Back to 2025 Abstracts
Do Disease-Modifying Anti-Rheumatic Drugs Affect Implant Breast Reconstruction Outcomes?
Ethan Fung
*, Jacquelyn Roth, Diana Shaari, Bernice Yu, Peter J. Taub
Plastic Surgery, Icahn School of Medicine at Mount Sinai, New York, NY
Background: As breast implants increase in popularity, there remains concern over implant safety.
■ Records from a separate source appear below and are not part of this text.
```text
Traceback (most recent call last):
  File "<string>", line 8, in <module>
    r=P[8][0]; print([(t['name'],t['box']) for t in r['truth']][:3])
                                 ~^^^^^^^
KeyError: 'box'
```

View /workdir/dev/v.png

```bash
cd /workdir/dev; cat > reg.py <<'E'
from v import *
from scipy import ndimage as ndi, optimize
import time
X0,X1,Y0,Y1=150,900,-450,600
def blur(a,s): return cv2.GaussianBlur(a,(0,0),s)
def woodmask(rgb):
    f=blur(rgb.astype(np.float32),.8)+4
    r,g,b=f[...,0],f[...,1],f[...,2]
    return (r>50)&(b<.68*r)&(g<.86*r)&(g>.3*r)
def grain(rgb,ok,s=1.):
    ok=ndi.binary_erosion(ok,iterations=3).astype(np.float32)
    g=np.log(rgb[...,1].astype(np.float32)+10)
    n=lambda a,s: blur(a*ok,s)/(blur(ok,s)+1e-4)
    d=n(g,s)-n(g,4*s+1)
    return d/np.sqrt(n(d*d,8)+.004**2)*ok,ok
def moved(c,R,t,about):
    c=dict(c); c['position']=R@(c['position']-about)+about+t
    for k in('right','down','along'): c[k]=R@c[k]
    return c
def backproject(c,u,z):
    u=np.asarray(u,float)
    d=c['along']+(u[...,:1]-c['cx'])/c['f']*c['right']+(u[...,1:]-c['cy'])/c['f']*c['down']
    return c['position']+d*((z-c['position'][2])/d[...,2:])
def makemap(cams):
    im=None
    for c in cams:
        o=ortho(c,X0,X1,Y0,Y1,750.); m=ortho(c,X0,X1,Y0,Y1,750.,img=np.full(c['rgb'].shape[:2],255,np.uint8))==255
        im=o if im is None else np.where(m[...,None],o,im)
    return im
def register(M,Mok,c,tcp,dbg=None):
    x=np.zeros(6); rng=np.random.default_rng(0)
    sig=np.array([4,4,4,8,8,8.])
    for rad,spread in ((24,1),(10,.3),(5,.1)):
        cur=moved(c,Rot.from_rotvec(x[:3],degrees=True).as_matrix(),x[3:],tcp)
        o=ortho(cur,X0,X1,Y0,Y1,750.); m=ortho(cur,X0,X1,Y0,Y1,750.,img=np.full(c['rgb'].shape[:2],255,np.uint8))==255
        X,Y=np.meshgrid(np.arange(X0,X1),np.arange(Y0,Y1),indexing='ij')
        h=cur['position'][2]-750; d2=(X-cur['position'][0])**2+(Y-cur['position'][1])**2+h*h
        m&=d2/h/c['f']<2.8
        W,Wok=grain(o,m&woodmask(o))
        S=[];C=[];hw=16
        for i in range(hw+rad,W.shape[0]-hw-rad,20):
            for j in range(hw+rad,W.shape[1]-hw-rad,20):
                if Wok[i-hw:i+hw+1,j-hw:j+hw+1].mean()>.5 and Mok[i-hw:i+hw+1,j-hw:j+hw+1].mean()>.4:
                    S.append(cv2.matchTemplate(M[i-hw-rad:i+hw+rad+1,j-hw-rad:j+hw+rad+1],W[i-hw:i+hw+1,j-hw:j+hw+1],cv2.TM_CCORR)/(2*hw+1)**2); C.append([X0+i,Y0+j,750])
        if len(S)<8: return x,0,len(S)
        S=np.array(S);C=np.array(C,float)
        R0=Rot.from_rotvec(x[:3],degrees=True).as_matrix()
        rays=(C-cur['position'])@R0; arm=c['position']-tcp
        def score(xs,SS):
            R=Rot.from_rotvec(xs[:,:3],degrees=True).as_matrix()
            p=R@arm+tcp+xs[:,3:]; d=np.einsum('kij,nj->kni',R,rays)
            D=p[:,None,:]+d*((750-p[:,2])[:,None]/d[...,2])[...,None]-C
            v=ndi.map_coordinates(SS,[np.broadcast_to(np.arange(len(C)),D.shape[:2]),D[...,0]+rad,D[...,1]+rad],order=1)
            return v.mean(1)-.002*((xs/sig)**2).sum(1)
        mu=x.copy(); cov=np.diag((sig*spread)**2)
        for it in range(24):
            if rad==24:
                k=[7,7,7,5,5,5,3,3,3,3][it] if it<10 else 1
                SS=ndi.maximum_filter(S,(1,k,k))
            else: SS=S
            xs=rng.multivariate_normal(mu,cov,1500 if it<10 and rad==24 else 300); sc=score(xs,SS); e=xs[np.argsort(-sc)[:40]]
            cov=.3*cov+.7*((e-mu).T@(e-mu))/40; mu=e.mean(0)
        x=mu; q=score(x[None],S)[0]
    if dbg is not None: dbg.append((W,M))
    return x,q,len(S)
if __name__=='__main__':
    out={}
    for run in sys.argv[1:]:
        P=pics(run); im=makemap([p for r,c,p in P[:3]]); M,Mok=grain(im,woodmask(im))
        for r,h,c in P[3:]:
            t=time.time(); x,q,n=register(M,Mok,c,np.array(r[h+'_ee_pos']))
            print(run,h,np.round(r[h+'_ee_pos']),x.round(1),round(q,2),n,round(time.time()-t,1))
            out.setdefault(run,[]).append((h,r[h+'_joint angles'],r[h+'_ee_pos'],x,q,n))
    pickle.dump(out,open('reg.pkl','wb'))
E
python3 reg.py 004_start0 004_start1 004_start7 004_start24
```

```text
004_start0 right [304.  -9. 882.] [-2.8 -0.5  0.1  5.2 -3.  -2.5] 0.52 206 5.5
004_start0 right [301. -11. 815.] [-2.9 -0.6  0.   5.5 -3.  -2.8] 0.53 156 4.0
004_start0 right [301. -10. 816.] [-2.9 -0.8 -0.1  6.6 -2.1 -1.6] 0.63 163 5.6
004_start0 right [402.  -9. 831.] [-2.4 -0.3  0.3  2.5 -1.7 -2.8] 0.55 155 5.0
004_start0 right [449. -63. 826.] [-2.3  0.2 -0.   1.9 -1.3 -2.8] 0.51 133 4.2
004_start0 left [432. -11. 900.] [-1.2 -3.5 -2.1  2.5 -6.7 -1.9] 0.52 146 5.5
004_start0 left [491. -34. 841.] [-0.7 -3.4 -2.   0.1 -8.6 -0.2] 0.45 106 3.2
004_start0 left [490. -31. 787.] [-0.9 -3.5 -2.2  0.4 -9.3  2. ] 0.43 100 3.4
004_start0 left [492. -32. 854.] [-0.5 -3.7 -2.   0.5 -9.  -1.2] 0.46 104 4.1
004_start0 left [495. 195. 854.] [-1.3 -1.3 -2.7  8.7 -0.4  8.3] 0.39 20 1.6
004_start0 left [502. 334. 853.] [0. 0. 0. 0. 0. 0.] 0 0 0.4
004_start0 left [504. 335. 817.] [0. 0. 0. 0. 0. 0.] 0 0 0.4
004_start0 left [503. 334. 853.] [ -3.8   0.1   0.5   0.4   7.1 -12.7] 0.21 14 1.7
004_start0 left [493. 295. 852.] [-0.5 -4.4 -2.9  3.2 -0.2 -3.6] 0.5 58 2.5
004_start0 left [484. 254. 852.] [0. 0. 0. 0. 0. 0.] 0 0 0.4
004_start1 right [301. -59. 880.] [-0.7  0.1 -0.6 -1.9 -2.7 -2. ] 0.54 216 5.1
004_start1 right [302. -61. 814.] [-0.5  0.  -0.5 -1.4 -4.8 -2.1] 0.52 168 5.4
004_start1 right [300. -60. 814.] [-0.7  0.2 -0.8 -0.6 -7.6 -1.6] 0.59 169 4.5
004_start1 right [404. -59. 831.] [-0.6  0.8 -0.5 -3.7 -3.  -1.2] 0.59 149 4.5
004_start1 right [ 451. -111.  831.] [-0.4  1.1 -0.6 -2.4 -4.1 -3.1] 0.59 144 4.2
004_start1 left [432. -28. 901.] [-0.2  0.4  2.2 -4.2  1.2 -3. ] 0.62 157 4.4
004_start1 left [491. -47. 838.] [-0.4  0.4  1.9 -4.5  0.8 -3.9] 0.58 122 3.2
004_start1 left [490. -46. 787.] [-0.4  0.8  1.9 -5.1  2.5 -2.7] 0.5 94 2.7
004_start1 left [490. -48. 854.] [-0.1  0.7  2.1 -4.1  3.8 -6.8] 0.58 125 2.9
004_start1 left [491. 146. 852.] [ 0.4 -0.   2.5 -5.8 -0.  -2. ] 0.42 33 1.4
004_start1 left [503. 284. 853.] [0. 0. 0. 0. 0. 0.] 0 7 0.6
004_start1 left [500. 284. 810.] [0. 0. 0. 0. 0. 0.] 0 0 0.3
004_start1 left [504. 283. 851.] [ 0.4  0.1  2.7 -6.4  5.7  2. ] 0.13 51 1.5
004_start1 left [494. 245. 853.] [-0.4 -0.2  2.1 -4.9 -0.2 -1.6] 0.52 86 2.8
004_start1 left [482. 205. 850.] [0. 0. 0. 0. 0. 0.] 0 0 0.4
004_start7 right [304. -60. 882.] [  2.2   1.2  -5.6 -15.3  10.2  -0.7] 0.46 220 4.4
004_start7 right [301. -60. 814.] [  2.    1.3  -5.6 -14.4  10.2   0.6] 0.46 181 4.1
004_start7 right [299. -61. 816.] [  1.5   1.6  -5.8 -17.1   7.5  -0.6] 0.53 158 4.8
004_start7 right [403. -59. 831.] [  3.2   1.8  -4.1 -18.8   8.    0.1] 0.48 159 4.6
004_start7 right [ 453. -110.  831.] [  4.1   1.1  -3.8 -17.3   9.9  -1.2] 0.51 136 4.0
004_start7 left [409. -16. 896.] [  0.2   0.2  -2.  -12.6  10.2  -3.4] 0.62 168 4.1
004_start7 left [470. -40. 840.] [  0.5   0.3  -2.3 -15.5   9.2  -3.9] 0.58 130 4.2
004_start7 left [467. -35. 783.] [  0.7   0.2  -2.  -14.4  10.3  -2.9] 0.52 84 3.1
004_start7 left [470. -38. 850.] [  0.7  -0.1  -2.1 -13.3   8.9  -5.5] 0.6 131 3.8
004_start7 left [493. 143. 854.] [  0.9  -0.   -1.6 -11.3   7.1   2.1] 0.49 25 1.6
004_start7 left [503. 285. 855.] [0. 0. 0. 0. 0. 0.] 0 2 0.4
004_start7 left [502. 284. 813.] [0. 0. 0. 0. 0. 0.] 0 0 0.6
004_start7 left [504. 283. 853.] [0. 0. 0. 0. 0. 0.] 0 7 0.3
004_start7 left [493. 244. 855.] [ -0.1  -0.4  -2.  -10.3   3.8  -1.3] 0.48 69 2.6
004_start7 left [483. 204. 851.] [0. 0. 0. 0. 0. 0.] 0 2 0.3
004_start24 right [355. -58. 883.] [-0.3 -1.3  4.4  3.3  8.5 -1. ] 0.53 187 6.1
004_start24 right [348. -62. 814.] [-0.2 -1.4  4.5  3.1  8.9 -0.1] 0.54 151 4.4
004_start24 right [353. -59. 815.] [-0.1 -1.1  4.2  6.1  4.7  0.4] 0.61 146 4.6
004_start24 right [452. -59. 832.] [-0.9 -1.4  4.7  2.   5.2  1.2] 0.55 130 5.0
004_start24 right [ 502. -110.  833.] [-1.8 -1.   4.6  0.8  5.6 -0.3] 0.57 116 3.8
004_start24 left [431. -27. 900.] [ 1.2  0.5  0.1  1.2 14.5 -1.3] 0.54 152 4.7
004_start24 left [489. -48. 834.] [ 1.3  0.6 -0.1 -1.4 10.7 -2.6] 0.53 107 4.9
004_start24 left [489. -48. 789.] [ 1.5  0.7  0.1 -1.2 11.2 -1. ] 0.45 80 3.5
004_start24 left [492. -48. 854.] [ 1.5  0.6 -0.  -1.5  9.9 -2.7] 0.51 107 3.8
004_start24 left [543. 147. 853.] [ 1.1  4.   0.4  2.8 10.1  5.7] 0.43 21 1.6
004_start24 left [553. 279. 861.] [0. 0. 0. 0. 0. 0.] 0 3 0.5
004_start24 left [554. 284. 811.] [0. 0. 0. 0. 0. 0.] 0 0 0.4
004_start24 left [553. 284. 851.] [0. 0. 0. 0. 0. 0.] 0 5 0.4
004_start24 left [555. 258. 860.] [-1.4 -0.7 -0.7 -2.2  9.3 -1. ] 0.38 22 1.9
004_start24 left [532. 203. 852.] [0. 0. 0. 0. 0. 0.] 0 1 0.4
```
Currently, close to 8% of the U.S population lives with an autoimmune disease, yet there is a paucity of literature on whether these patients taking disease-modifying anti-rheumatic drugs (DMARDs) have worse outcomes in implant-based breast reconstruction.
Methods: The TriNetX database was employed to identify 2 cohorts of patients: those with an autoimmune connective tissue disease who were on a DMARD, who underwent either tissue expander placement, delayed implant placement, or immediate implant placement and those with similar diagnoses undergoing the same procedure, without prior exposure to DMARDs. Demographics and comorbidities were gathered and matched via a 1:1 propensity-scored analysis. Postoperative outcomes were analyzed via logistic regression to identify predictors of 90-day and 2-year outcomes.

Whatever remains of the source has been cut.